A decent moderate wide route to the right of Freestone. Not as classic as Freestone but a good option if you're tired and scared when you get to the base of Geek Towers (this was us). Some vegetation and a small amount of loose rock but nothing terrible: the rock up here is solid, grippy and gold.

We started as for Freestone, at the large platform around the left of the base (and to the right of Upper falls). This gives you an extra approach pitch up easy low angle solid rock. I believe the traditional start involves scrambling up the center of the base of geek towers and continuing directly up from there. Our pitches were as follows,

p0 (easy approach pitch as mentioned above): Almost 60 meters up the low angle right facing corner. You should pass the Freestone p1 bolt about 20ft up. I set up a belay just under the left facing corner described below.
p1: Traverse slightly left and up into the left facing corner. Somewhat vegetated but the important parts were cleaned out. Awkward 5.9, 20m to a bolted belay.
p2: Climb into the chimney/corner from the left side of the belay, then onto the face, then into the main corner to a fixed belay. 5.7, 50m.
p3: Climb up the awkward chimney, traverse left a bit at the hanging teeth, then around the little corner and up the crack to a fixed belay in an alcove. More awkward 5.9.
Looking up p3 (climbing in the shadows)

p4: The crux, and the standout pitch on the route in both climbing and rock quality. Traverse left from the belay and head up the corner into the 10a offwidth. I found two tricky sections with a break in between and some cool full splits stemming. Don't drop your large cams early! Belay in the comfy alcove under the small roof, 50m.
Bad photo looking up the OW: the good climbing is in the shadows on the right. The OW itself is clean and plant free.

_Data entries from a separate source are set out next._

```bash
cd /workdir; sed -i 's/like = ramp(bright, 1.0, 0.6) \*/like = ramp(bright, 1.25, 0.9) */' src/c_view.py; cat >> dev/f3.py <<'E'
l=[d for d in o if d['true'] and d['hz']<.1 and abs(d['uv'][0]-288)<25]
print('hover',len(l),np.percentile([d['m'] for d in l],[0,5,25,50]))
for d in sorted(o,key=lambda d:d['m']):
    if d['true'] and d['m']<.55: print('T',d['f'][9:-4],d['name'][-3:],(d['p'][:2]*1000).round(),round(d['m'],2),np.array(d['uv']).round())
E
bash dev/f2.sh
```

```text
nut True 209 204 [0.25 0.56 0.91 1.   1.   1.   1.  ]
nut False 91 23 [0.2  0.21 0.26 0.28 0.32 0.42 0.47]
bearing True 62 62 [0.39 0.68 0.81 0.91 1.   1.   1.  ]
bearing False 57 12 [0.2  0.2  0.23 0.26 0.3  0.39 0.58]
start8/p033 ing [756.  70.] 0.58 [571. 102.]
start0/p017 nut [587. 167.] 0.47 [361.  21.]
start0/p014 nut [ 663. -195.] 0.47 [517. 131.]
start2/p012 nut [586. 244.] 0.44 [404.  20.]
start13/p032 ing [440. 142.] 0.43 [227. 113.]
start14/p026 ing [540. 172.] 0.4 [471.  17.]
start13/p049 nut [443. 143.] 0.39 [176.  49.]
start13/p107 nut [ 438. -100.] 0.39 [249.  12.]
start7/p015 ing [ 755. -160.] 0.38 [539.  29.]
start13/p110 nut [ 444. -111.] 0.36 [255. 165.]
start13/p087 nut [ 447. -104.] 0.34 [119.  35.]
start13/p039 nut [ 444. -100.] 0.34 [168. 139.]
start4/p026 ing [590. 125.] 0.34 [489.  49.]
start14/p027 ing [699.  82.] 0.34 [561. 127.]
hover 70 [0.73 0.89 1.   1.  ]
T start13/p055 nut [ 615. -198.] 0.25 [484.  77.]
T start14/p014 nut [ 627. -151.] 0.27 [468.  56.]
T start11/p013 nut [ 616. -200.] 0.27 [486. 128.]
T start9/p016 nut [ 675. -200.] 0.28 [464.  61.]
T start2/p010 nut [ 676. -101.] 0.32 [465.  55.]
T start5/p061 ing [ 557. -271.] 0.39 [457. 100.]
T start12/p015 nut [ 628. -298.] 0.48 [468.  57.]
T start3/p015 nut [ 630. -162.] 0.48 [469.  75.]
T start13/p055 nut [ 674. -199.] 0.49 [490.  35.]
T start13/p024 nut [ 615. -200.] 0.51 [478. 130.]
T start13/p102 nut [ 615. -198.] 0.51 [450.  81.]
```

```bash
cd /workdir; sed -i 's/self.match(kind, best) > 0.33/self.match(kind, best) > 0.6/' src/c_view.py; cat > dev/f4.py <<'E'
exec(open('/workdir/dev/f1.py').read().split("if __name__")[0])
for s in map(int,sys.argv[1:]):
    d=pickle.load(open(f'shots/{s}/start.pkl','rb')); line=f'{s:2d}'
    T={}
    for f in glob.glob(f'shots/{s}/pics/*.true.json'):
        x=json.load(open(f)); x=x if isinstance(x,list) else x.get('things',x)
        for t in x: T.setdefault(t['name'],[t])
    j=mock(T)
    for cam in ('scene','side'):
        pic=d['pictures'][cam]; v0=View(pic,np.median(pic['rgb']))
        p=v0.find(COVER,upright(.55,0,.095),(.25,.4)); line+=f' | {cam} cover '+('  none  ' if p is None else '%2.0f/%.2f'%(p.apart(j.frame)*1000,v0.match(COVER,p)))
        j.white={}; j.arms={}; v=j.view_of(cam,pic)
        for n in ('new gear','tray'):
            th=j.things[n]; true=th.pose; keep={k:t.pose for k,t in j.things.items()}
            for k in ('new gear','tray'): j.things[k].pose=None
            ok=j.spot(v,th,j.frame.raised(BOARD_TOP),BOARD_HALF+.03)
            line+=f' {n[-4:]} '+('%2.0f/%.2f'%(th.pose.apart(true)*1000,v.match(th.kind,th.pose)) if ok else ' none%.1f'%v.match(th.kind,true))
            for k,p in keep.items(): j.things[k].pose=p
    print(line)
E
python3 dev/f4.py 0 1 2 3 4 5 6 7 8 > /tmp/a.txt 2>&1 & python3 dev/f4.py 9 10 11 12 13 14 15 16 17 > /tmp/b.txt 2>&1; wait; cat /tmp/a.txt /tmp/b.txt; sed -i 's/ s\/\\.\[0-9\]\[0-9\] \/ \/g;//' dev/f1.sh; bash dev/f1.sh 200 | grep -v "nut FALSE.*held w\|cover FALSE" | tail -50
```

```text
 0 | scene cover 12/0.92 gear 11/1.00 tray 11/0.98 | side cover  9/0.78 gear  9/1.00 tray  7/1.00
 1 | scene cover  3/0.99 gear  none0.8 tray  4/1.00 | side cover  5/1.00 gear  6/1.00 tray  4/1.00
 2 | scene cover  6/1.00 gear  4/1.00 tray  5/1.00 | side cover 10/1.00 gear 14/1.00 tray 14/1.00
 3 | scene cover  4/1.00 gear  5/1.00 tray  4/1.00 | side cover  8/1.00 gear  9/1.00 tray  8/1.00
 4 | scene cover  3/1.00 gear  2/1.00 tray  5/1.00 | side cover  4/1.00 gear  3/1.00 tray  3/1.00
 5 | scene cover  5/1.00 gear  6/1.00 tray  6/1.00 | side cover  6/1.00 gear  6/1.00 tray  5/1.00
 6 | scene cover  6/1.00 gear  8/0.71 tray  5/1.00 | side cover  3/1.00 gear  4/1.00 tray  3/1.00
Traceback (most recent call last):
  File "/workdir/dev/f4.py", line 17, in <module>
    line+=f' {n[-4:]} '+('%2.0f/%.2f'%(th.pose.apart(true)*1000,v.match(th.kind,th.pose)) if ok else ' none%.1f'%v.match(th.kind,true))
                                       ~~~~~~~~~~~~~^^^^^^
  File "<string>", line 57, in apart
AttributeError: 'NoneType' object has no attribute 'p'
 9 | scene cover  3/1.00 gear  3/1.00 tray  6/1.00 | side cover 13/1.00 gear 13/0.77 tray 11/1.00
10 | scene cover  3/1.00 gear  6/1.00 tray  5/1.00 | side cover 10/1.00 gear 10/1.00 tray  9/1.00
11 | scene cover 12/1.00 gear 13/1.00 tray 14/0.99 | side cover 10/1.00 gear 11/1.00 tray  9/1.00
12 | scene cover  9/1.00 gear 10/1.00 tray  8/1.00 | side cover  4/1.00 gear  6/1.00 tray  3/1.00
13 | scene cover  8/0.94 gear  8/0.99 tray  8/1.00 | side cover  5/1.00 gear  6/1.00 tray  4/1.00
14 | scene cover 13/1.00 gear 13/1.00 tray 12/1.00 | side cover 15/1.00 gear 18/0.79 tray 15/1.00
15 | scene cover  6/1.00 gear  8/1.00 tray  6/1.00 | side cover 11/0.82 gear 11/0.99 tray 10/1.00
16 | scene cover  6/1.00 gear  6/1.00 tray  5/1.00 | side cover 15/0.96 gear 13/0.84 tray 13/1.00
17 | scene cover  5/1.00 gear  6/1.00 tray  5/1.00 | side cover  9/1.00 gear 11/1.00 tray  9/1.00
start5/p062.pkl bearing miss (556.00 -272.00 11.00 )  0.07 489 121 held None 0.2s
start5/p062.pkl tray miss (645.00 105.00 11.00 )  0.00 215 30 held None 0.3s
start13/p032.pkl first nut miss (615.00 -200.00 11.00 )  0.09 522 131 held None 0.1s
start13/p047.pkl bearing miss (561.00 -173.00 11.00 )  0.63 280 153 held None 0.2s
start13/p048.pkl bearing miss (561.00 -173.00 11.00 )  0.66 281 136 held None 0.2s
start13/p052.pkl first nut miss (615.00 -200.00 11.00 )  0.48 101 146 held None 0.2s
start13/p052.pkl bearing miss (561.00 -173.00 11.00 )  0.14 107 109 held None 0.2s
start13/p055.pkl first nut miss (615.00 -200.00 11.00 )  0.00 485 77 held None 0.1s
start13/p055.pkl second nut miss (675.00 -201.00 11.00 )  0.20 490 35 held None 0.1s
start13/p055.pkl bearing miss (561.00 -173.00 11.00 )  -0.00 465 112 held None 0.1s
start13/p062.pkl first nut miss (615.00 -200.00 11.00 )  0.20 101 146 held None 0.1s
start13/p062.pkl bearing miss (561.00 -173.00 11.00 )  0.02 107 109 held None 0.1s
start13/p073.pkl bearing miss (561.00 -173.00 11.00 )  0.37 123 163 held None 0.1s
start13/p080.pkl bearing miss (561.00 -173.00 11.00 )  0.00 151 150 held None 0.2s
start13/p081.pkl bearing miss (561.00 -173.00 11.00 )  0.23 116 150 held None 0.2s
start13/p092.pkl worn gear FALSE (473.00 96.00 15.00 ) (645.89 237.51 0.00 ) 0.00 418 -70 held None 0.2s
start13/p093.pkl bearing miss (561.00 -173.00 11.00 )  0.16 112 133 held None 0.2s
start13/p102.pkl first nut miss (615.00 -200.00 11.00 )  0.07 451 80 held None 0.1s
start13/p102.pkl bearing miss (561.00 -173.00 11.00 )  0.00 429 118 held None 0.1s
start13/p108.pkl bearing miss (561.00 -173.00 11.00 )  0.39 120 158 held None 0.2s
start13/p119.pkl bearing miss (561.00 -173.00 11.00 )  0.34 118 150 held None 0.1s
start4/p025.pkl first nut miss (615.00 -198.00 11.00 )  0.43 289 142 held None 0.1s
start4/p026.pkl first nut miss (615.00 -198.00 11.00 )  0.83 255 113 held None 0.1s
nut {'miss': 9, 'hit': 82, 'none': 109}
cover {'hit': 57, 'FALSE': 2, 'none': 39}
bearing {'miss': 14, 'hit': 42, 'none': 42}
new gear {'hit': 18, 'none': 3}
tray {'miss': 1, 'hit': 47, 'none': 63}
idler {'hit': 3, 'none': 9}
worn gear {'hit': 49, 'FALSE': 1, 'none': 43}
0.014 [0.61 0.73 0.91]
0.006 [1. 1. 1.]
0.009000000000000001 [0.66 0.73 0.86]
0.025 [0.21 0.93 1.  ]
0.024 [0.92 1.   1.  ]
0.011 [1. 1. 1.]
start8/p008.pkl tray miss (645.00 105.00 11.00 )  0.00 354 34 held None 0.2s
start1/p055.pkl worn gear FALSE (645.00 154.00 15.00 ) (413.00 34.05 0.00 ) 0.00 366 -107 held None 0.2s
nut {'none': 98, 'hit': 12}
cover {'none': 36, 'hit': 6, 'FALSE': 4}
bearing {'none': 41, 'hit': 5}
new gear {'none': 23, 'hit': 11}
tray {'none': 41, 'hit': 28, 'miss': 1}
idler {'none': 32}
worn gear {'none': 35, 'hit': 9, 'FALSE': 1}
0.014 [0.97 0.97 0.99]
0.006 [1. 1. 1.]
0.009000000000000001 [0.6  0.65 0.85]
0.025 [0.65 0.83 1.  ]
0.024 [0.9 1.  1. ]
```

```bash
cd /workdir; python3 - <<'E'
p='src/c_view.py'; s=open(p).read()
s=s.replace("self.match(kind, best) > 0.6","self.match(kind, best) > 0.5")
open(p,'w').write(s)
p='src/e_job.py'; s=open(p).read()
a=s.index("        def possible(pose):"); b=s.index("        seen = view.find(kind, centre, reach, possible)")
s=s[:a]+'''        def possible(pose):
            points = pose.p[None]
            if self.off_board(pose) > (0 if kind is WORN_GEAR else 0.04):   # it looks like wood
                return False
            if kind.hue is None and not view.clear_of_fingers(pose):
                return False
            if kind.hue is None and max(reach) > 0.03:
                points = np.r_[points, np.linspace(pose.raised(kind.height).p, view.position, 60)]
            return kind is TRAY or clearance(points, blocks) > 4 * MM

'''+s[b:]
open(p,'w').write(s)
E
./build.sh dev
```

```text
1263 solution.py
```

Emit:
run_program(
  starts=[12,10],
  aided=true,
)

Looking down the OW from the belay.

From the cool alcove at the top of the OW

p5/6: This is a single 5.8 pitch on the topo but we broke it into a short pitch to the fixed belay at the base of the chimney and another long pitch up the chimney. I think it would have been hard to stretch our 60m ropes (or double rack) to the top. I think the right/middle crack out the roof on the p4 belay is the best choice but there's still a tree to negotiate and some rough rock. The chimney is an aesthetic and unwelcome sight at this point in the route, watch out for the shifting chockstone.

10a felt like a fair grade for the offwidth. It's a ton of work for 10a but probably easier than p2 of "Ying-Yang" at Sentinel Creek or Generator or maybe even Book of Job. I liked having a #4 and #5 but I think it could be protected safely with one or neither.

Location

Geek Towers formation, to the left of Lost Arrow. Approach as for Freestone and either start on the same large platform on the far left side of the base as for Freestone or scramble up the center of the base.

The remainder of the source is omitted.